5.4. Removing a service from the control plane

You can completely remove a service and the service database from the control plane after deployment by disabling the service. Many services are enabled by default, which means that the OpenStack Operator creates resources such as the service database and Identity service (keystone) users, even if no service pod is created because replicas is set to 0.

Warning

Remove a service with caution. Removing a service is not the same as stopping service pods. Removing a service is irreversible. Disabling a service removes the service database and any resources that referenced the service are no longer tracked. Create a backup of the service database before removing a service.

Procedure

  1. Open the OpenStackControlPlane CR file on your workstation.
  2. Locate the service you want to remove from the control plane and disable it:

      cinder:
        enabled: false
        apiOverride:
          route: {}
          ...
  3. Update the control plane:

    $ oc apply -f openstack_control_plane.yaml -n openstack
  4. Wait until RHOCP removes the resource related to the disabled service. Run the following command to check the status:

    $ oc get openstackcontrolplane -n openstack
    NAME 							STATUS 	MESSAGE
    openstack-control-plane 	Unknown 	Setup started

    The OpenStackControlPlane resource is updated with the disabled service when the status is "Setup complete".

    Tip

    Append the -w option to the end of the get command to track deployment progress.

  5. Optional: Confirm that the pods from the disabled service are no longer listed by reviewing the pods in the openstack namespace:

    $ oc get pods -n openstack
  6. Check that the service is removed:

    $ oc get cinder -n openstack

    This command returns the following message when the service is successfully removed:

    No resources found in openstack namespace.
  7. Check that the API endpoints for the service are removed from the Identity service (keystone):

    $ oc rsh -n openstack openstackclient
    $ openstack endpoint list --service volumev3

    This command returns the following message when the API endpoints for the service are successfully removed:

    No service with a type, name or ID of 'volumev3' exists.

You can deploy a Red Hat OpenStack Services on OpenShift (RHOSO) data plane with a routed spine-leaf network topology.

The RHOSO data plane consists of RHEL 9.4 or 9.6 nodes. Use the OpenStackDataPlaneNodeSet custom resource definition (CRD) to create the custom resources (CRs) that define the nodes and the layout of the data plane.
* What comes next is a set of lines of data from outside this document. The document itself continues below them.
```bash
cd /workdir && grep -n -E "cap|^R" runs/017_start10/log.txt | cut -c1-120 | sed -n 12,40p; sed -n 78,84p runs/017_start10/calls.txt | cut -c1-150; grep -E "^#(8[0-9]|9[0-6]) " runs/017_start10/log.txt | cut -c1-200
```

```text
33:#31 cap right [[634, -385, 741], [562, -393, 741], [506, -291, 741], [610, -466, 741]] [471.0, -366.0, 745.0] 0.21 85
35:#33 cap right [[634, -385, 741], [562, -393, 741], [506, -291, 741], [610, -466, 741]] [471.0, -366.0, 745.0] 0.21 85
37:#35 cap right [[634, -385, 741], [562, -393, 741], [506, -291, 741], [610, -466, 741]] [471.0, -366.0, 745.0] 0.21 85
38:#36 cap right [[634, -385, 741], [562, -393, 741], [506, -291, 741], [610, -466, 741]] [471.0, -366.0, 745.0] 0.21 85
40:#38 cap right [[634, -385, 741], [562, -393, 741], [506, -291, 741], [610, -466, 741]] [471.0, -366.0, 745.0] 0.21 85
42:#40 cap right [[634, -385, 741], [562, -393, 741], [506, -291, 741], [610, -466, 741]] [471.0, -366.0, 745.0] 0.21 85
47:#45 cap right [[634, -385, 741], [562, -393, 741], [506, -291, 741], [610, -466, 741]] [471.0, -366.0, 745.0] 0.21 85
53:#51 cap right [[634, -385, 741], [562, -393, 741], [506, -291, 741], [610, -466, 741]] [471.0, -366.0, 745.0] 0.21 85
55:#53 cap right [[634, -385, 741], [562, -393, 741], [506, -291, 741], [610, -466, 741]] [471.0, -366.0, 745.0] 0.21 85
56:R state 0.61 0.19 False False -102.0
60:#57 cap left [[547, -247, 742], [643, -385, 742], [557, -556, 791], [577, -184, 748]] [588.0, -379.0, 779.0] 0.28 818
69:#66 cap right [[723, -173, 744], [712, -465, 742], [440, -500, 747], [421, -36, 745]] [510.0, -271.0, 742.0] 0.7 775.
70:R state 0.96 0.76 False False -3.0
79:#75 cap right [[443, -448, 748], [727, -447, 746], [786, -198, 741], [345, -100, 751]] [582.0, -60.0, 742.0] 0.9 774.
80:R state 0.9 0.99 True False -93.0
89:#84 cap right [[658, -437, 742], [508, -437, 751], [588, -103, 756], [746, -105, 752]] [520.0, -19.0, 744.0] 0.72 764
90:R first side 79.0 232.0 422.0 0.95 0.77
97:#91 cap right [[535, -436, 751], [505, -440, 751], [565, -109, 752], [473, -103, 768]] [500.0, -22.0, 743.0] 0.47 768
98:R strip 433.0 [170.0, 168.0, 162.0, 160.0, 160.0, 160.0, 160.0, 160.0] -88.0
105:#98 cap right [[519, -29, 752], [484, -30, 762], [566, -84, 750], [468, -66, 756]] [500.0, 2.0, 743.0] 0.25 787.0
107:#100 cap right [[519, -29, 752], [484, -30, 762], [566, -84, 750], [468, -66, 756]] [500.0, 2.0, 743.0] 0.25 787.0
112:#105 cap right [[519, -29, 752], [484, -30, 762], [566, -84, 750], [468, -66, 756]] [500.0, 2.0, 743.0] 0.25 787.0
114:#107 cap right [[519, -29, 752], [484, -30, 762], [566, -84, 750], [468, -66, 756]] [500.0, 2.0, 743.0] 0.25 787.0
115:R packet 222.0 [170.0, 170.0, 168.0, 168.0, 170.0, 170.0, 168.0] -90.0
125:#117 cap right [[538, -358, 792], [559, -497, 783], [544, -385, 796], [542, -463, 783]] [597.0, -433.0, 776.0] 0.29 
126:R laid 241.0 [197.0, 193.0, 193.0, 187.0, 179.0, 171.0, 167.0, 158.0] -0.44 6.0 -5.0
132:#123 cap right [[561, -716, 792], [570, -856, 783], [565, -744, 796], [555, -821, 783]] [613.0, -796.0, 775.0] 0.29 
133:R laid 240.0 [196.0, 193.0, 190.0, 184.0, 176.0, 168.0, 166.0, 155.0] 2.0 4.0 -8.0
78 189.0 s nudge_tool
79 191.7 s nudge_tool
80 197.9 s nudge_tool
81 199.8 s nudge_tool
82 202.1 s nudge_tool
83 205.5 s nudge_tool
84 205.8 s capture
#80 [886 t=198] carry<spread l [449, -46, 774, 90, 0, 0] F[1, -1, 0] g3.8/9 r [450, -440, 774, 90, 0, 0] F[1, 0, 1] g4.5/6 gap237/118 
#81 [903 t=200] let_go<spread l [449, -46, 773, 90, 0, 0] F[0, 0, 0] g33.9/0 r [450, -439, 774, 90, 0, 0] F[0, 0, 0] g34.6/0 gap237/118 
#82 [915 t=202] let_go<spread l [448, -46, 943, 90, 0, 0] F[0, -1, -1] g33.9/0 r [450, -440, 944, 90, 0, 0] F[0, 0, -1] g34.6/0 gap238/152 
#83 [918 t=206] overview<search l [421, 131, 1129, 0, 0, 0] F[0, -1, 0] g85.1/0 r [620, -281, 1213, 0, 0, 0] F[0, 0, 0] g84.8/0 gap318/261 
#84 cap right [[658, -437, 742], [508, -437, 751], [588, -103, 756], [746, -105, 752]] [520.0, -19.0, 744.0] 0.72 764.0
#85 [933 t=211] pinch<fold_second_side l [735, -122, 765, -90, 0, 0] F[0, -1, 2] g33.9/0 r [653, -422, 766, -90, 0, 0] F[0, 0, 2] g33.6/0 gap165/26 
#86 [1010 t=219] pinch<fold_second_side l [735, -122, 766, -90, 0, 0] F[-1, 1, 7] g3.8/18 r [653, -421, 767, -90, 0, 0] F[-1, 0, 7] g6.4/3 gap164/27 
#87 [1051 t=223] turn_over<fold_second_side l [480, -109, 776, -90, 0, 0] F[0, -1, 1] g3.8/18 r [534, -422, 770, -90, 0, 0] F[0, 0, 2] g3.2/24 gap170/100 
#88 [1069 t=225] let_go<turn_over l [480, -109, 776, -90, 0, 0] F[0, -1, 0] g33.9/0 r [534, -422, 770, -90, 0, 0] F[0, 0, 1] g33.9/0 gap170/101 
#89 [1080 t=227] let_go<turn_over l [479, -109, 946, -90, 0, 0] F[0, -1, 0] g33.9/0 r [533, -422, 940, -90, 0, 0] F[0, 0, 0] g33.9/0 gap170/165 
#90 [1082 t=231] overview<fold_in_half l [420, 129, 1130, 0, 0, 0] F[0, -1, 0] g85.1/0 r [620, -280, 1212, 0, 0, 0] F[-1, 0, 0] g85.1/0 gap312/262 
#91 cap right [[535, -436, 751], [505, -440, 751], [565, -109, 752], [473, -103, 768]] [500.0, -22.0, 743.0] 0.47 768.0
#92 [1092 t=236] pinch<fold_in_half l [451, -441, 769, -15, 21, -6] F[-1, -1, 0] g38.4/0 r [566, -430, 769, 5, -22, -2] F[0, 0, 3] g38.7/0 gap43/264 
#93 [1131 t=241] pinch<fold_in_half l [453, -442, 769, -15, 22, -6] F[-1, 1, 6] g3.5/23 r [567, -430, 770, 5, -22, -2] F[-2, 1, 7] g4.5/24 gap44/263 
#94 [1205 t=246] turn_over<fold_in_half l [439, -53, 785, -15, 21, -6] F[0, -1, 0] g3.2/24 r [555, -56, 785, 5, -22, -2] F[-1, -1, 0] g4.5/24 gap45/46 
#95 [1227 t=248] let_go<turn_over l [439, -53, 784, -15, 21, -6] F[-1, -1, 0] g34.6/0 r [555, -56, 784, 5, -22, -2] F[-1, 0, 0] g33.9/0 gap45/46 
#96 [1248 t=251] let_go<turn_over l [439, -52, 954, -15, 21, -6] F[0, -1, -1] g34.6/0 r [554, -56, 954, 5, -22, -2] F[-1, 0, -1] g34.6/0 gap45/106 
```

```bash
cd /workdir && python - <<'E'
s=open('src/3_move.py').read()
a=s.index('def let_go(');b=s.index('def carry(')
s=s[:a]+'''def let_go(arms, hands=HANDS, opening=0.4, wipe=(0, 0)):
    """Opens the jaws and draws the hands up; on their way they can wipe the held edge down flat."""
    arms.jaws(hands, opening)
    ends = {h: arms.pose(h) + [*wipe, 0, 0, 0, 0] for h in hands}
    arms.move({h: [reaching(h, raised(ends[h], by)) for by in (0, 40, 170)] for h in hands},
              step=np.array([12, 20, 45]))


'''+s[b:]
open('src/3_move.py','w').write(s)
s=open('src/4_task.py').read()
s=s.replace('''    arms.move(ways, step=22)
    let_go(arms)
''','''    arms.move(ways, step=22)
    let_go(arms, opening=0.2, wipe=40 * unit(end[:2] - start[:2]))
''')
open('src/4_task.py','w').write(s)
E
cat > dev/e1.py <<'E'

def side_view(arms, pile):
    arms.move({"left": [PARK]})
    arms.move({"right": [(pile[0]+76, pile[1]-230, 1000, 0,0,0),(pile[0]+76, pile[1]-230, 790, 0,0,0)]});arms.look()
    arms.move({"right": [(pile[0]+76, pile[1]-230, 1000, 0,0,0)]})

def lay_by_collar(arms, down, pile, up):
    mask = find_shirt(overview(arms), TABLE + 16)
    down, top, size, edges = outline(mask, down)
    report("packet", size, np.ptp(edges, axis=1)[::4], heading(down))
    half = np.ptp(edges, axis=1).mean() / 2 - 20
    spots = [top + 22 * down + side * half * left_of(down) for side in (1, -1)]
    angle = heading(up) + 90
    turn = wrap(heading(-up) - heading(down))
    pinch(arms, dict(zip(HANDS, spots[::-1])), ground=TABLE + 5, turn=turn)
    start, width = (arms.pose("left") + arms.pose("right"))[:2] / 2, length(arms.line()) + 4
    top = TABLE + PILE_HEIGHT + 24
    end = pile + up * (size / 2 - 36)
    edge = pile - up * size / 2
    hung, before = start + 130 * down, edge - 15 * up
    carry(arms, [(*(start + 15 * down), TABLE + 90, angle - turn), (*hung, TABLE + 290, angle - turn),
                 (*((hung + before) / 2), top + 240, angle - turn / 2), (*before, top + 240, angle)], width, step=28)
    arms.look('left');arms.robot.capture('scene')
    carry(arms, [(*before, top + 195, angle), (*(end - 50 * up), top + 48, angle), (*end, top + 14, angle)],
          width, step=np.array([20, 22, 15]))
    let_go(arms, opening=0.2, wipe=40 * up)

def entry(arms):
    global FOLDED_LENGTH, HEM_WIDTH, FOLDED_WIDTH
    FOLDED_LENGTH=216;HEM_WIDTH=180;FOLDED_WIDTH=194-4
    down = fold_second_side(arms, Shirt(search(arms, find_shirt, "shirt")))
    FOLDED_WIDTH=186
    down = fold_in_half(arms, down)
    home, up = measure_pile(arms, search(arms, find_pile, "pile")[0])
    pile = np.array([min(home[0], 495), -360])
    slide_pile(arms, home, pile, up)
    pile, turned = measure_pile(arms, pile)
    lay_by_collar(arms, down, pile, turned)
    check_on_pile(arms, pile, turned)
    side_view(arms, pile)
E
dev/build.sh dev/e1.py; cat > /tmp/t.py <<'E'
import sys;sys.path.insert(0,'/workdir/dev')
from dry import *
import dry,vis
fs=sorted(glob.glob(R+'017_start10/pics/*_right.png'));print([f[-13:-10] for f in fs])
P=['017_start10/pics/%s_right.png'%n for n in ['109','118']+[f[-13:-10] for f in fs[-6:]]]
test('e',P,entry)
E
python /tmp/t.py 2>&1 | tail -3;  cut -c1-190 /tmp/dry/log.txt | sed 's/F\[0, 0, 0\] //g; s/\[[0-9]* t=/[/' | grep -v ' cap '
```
An OpenStackDataPlaneNodeSet CR is a logical grouping of nodes of a similar type.

To create and deploy a data plane with a routed spine-leaf network topology, you must perform the following tasks:

  1. Create a Secret CR for each node set for Ansible to use to execute commands on the data plane nodes.
  2. Create a BareMetalHost CR for each node in each node set, with virtual media as the boot method. You must configure the BareMetalHost CRs to use one of the following options to provide the base network connectivity for your spine-leaf environment:

    • External base networking: An external DHCP or Stateless Address Auto-Configuration (SLAAC) server that is not managed by Metal3, and that routes IP traffic to the Red Hat OpenShift Container Platform (RHOCP) cluster. If you use this option, the DHCP and SLAAC are used for the Ironic Python Agent (IPA), but they are not required in the final configuration of the deployed data plane node.
    • Network configuration on the ramdisk: The network configuration is embedded in the virtual media ramdisk. You can use this method if your RHOSO deployment does not use automatic network configuration through DHCP or SLAAC. You provide the network configuration for the ramdisk and the bare-metal node in advance to configure the interface addresses and to allow network traffic to flow to facilitate deployment.
  3. Create the OpenStackDataPlaneNodeSet CRs for each group of unprovisioned nodes in a leaf. You can define as many node sets as necessary for your deployment.
  4. Create the OpenStackDataPlaneDeployment CR that triggers the Ansible execution that deploys and configures the software for the specified list of OpenStackDataPlaneNodeSet CRs.

You can add additional node sets to a deployed environment, and you can customize your deployed environment by updating the common configuration in the default ConfigMap CR for the service, and by creating custom services.

6.1. Prerequisites

  • An operational control plane, created with the OpenStack Operator.
  • Cluster Baremetal Operator (CBO) is installed and configured for provisioning.
  • IP connectivity exists between the Red Hat OpenShift Container Platform (RHOCP) cluster and the Baseboard Management Controller (BMC) of the bare-metal node, so that commands can be transmitted to the BMC, and the BMC can download the Virtual Media image.
  • Your network environment DHCP environment must match the cluster IP version.
  • You are logged on to a workstation that has access to the RHOCP cluster, as a user with cluster-admin privileges.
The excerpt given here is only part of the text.